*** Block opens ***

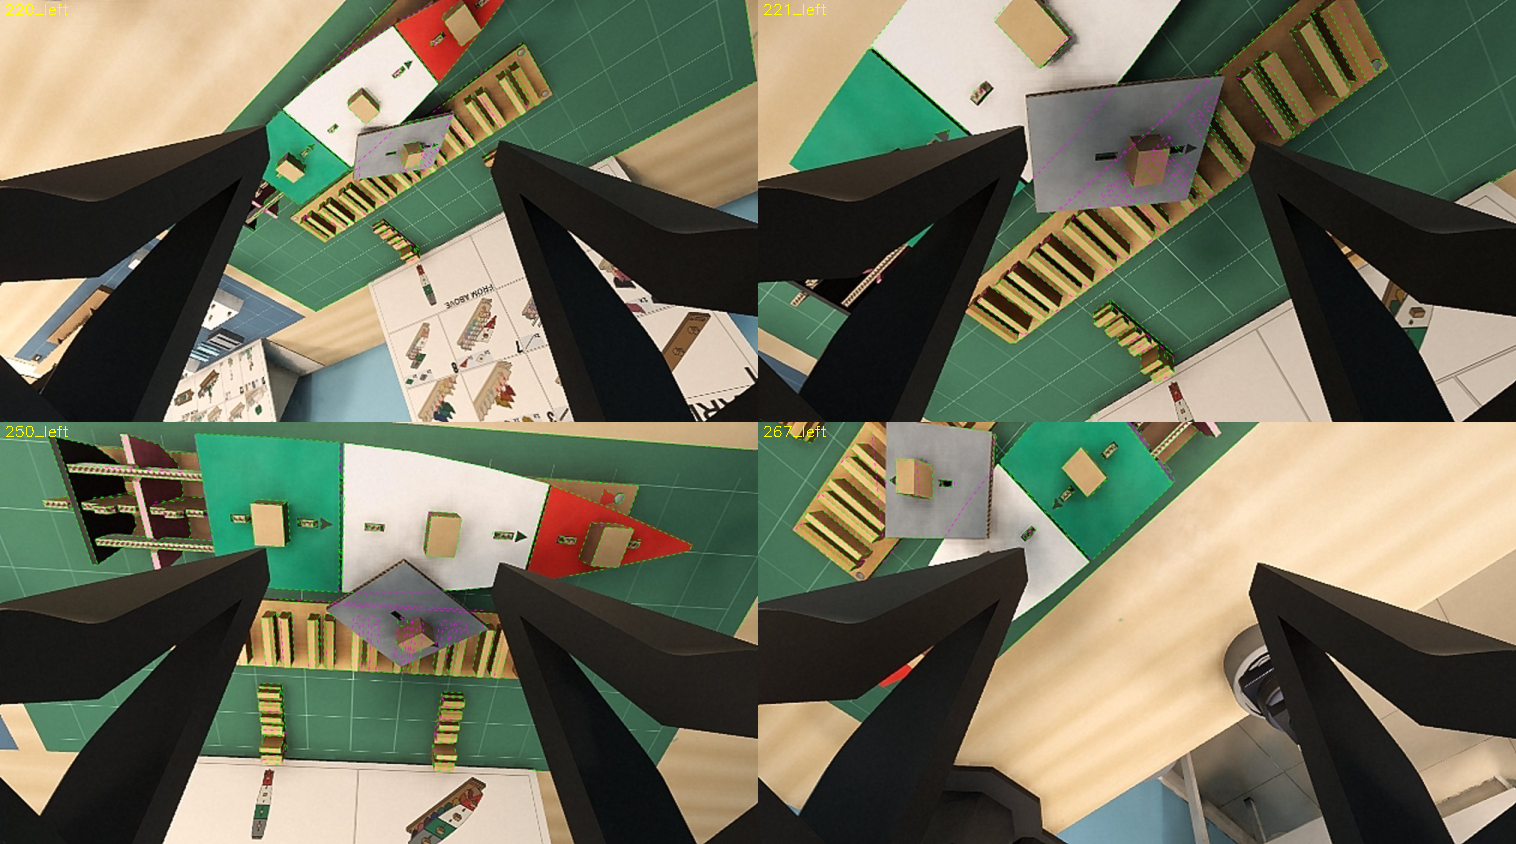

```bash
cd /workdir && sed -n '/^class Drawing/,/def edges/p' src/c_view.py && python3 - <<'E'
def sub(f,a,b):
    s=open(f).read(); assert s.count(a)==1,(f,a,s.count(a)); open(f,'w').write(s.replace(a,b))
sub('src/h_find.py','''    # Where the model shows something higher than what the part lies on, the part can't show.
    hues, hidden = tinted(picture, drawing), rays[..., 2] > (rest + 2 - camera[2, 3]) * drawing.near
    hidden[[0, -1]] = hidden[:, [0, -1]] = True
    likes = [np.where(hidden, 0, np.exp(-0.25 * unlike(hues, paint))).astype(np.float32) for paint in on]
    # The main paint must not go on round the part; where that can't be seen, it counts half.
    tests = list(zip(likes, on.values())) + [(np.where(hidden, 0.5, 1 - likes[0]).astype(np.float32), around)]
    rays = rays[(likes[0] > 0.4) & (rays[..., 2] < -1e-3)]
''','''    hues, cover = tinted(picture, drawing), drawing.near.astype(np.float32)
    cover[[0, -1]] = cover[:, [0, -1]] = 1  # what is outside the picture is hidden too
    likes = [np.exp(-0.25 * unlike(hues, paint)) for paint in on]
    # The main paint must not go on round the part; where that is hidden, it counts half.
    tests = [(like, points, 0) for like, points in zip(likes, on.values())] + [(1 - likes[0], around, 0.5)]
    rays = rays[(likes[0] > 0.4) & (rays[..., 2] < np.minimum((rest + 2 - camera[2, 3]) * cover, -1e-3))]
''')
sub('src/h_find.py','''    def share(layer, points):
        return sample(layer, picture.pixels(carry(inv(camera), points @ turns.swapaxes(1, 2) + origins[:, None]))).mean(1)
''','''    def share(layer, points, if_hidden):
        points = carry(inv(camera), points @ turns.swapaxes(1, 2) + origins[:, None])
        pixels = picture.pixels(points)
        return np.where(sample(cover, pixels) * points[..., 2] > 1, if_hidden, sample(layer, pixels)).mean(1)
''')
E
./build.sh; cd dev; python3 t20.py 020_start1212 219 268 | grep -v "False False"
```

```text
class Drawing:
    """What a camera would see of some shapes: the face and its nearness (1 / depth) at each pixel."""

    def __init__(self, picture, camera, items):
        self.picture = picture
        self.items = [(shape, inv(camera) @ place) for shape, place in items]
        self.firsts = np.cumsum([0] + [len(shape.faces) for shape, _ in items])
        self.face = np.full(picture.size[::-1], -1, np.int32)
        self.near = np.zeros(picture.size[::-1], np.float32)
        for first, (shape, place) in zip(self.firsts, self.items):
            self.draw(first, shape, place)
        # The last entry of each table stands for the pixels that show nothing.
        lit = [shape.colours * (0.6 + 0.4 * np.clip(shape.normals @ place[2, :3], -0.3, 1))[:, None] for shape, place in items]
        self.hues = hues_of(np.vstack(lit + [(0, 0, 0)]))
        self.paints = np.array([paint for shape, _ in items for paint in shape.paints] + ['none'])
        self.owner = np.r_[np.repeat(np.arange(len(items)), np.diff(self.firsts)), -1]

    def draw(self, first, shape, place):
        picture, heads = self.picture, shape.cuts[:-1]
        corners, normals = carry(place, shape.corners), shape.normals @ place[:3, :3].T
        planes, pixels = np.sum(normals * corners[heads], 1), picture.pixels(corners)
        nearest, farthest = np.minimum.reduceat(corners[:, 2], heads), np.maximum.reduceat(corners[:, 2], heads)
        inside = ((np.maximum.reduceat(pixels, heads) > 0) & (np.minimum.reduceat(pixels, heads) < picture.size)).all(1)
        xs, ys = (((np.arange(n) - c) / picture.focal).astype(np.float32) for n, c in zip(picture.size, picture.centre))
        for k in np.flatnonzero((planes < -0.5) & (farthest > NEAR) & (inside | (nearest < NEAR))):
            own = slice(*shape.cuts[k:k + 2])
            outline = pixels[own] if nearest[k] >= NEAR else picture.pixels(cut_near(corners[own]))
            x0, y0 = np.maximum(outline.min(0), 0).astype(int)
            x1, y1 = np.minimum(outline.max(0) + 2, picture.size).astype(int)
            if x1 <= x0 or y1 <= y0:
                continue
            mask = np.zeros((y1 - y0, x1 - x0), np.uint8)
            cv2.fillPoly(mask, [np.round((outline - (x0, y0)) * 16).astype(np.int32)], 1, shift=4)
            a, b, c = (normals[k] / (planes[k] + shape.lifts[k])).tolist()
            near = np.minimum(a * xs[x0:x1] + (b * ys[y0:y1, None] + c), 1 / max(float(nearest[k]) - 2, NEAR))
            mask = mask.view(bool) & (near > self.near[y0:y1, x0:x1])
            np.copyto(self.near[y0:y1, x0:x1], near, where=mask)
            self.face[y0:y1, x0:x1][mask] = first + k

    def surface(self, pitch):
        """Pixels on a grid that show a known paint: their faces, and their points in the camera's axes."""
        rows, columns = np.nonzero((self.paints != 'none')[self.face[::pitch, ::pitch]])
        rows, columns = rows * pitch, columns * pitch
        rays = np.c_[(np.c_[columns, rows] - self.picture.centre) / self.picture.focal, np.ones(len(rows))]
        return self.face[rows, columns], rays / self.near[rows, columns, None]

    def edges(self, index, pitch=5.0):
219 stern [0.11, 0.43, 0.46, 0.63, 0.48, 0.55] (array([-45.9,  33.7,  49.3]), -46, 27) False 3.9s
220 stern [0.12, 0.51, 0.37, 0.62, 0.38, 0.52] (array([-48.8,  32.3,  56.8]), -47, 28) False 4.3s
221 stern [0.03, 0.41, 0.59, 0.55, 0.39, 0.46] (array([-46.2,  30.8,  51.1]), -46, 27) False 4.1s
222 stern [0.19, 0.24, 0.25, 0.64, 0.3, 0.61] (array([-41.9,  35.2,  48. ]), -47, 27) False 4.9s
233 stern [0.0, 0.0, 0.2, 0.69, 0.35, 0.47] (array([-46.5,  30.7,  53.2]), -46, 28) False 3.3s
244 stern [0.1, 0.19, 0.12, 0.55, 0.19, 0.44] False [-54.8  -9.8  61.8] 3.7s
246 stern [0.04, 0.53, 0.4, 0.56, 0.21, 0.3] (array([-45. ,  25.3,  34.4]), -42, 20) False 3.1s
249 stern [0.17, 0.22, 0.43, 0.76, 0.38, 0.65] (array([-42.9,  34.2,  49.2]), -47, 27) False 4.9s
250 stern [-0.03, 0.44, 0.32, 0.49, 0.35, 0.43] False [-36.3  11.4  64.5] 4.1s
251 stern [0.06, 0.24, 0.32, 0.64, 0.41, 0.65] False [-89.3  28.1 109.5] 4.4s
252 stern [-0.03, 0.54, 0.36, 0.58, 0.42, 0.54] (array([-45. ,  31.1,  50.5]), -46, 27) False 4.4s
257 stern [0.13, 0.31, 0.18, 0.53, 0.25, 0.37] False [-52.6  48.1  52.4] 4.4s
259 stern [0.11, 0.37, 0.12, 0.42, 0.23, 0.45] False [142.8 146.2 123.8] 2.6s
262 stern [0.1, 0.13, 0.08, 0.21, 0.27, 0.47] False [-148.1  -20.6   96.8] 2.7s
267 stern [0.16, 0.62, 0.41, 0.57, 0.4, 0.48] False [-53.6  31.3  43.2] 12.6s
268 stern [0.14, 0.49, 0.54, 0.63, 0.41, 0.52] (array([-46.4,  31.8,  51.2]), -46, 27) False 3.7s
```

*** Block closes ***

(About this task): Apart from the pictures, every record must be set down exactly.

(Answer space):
```bash
cd /workdir && sed -n '/^class Drawing/,/def edges/p' src/c_view.py && python3 - <<'E'
def sub(f,a,b):
    s=open(f).read(); assert s.count(a)==1,(f,a,s.count(a)); open(f,'w').write(s.replace(a,b))
sub('src/h_find.py','''    # Where the model shows something higher than what the part lies on, the part can't show.
    hues, hidden = tinted(picture, drawing), rays[..., 2] > (rest + 2 - camera[2, 3]) * drawing.near
    hidden[[0, -1]] = hidden[:, [0, -1]] = True
    likes = [np.where(hidden, 0, np.exp(-0.25 * unlike(hues, paint))).astype(np.float32) for paint in on]
    # The main paint must not go on round the part; where that can't be seen, it counts half.
    tests = list(zip(likes, on.values())) + [(np.where(hidden, 0.5, 1 - likes[0]).astype(np.float32), around)]
    rays = rays[(likes[0] > 0.4) & (rays[..., 2] < -1e-3)]
''','''    hues, cover = tinted(picture, drawing), drawing.near.astype(np.float32)
    cover[[0, -1]] = cover[:, [0, -1]] = 1  # what is outside the picture is hidden too
    likes = [np.exp(-0.25 * unlike(hues, paint)) for paint in on]
    # The main paint must not go on round the part; where that is hidden, it counts half.
    tests = [(like, points, 0) for like, points in zip(likes, on.values())] + [(1 - likes[0], around, 0.5)]
    rays = rays[(likes[0] > 0.4) & (rays[..., 2] < np.minimum((rest + 2 - camera[2, 3]) * cover, -1e-3))]
''')
sub('src/h_find.py','''    def share(layer, points):
        return sample(layer, picture.pixels(carry(inv(camera), points @ turns.swapaxes(1, 2) + origins[:, None]))).mean(1)
''','''    def share(layer, points, if_hidden):
        points = carry(inv(camera), points @ turns.swapaxes(1, 2) + origins[:, None])
        pixels = picture.pixels(points)
        return np.where(sample(cover, pixels) * points[..., 2] > 1, if_hidden, sample(layer, pixels)).mean(1)
''')
E
./build.sh; cd dev; python3 t20.py 020_start1212 219 268 | grep -v "False False"
```

```text
class Drawing:
    """What a camera would see of some shapes: the face and its nearness (1 / depth) at each pixel."""

    def __init__(self, picture, camera, items):
        self.picture = picture
        self.items = [(shape, inv(camera) @ place) for shape, place in items]
        self.firsts = np.cumsum([0] + [len(shape.faces) for shape, _ in items])
        self.face = np.full(picture.size[::-1], -1, np.int32)
        self.near = np.zeros(picture.size[::-1], np.float32)
        for first, (shape, place) in zip(self.firsts, self.items):
            self.draw(first, shape, place)
        # The last entry of each table stands for the pixels that show nothing.
        lit = [shape.colours * (0.6 + 0.4 * np.clip(shape.normals @ place[2, :3], -0.3, 1))[:, None] for shape, place in items]
        self.hues = hues_of(np.vstack(lit + [(0, 0, 0)]))
        self.paints = np.array([paint for shape, _ in items for paint in shape.paints] + ['none'])
        self.owner = np.r_[np.repeat(np.arange(len(items)), np.diff(self.firsts)), -1]

    def draw(self, first, shape, place):
        picture, heads = self.picture, shape.cuts[:-1]
        corners, normals = carry(place, shape.corners), shape.normals @ place[:3, :3].T
        planes, pixels = np.sum(normals * corners[heads], 1), picture.pixels(corners)
        nearest, farthest = np.minimum.reduceat(corners[:, 2], heads), np.maximum.reduceat(corners[:, 2], heads)
        inside = ((np.maximum.reduceat(pixels, heads) > 0) & (np.minimum.reduceat(pixels, heads) < picture.size)).all(1)
        xs, ys = (((np.arange(n) - c) / picture.focal).astype(np.float32) for n, c in zip(picture.size, picture.centre))
        for k in np.flatnonzero((planes < -0.5) & (farthest > NEAR) & (inside | (nearest < NEAR))):
            own = slice(*shape.cuts[k:k + 2])
            outline = pixels[own] if nearest[k] >= NEAR else picture.pixels(cut_near(corners[own]))
            x0, y0 = np.maximum(outline.min(0), 0).astype(int)
            x1, y1 = np.minimum(outline.max(0) + 2, picture.size).astype(int)
            if x1 <= x0 or y1 <= y0:
                continue
            mask = np.zeros((y1 - y0, x1 - x0), np.uint8)
            cv2.fillPoly(mask, [np.round((outline - (x0, y0)) * 16).astype(np.int32)], 1, shift=4)
            a, b, c = (normals[k] / (planes[k] + shape.lifts[k])).tolist()
            near = np.minimum(a * xs[x0:x1] + (b * ys[y0:y1, None] + c), 1 / max(float(nearest[k]) - 2, NEAR))
            mask = mask.view(bool) & (near > self.near[y0:y1, x0:x1])
            np.copyto(self.near[y0:y1, x0:x1], near, where=mask)
            self.face[y0:y1, x0:x1][mask] = first + k

    def surface(self, pitch):
        """Pixels on a grid that show a known paint: their faces, and their points in the camera's axes."""
        rows, columns = np.nonzero((self.paints != 'none')[self.face[::pitch, ::pitch]])
        rows, columns = rows * pitch, columns * pitch
        rays = np.c_[(np.c_[columns, rows] - self.picture.centre) / self.picture.focal, np.ones(len(rows))]
        return self.face[rows, columns], rays / self.near[rows, columns, None]

    def edges(self, index, pitch=5.0):
219 stern [0.11, 0.43, 0.46, 0.63, 0.48, 0.55] (array([-45.9,  33.7,  49.3]), -46, 27) False 3.9s
220 stern [0.12, 0.51, 0.37, 0.62, 0.38, 0.52] (array([-48.8,  32.3,  56.8]), -47, 28) False 4.3s
221 stern [0.03, 0.41, 0.59, 0.55, 0.39, 0.46] (array([-46.2,  30.8,  51.1]), -46, 27) False 4.1s
222 stern [0.19, 0.24, 0.25, 0.64, 0.3, 0.61] (array([-41.9,  35.2,  48. ]), -47, 27) False 4.9s
233 stern [0.0, 0.0, 0.2, 0.69, 0.35, 0.47] (array([-46.5,  30.7,  53.2]), -46, 28) False 3.3s
244 stern [0.1, 0.19, 0.12, 0.55, 0.19, 0.44] False [-54.8  -9.8  61.8] 3.7s
246 stern [0.04, 0.53, 0.4, 0.56, 0.21, 0.3] (array([-45. ,  25.3,  34.4]), -42, 20) False 3.1s
249 stern [0.17, 0.22, 0.43, 0.76, 0.38, 0.65] (array([-42.9,  34.2,  49.2]), -47, 27) False 4.9s
250 stern [-0.03, 0.44, 0.32, 0.49, 0.35, 0.43] False [-36.3  11.4  64.5] 4.1s
251 stern [0.06, 0.24, 0.32, 0.64, 0.41, 0.65] False [-89.3  28.1 109.5] 4.4s
252 stern [-0.03, 0.54, 0.36, 0.58, 0.42, 0.54] (array([-45. ,  31.1,  50.5]), -46, 27) False 4.4s
257 stern [0.13, 0.31, 0.18, 0.53, 0.25, 0.37] False [-52.6  48.1  52.4] 4.4s
259 stern [0.11, 0.37, 0.12, 0.42, 0.23, 0.45] False [142.8 146.2 123.8] 2.6s
262 stern [0.1, 0.13, 0.08, 0.21, 0.27, 0.47] False [-148.1  -20.6   96.8] 2.7s
267 stern [0.16, 0.62, 0.41, 0.57, 0.4, 0.48] False [-53.6  31.3  43.2] 12.6s
268 stern [0.14, 0.49, 0.54, 0.63, 0.41, 0.52] (array([-46.4,  31.8,  51.2]), -46, 27) False 3.7s
```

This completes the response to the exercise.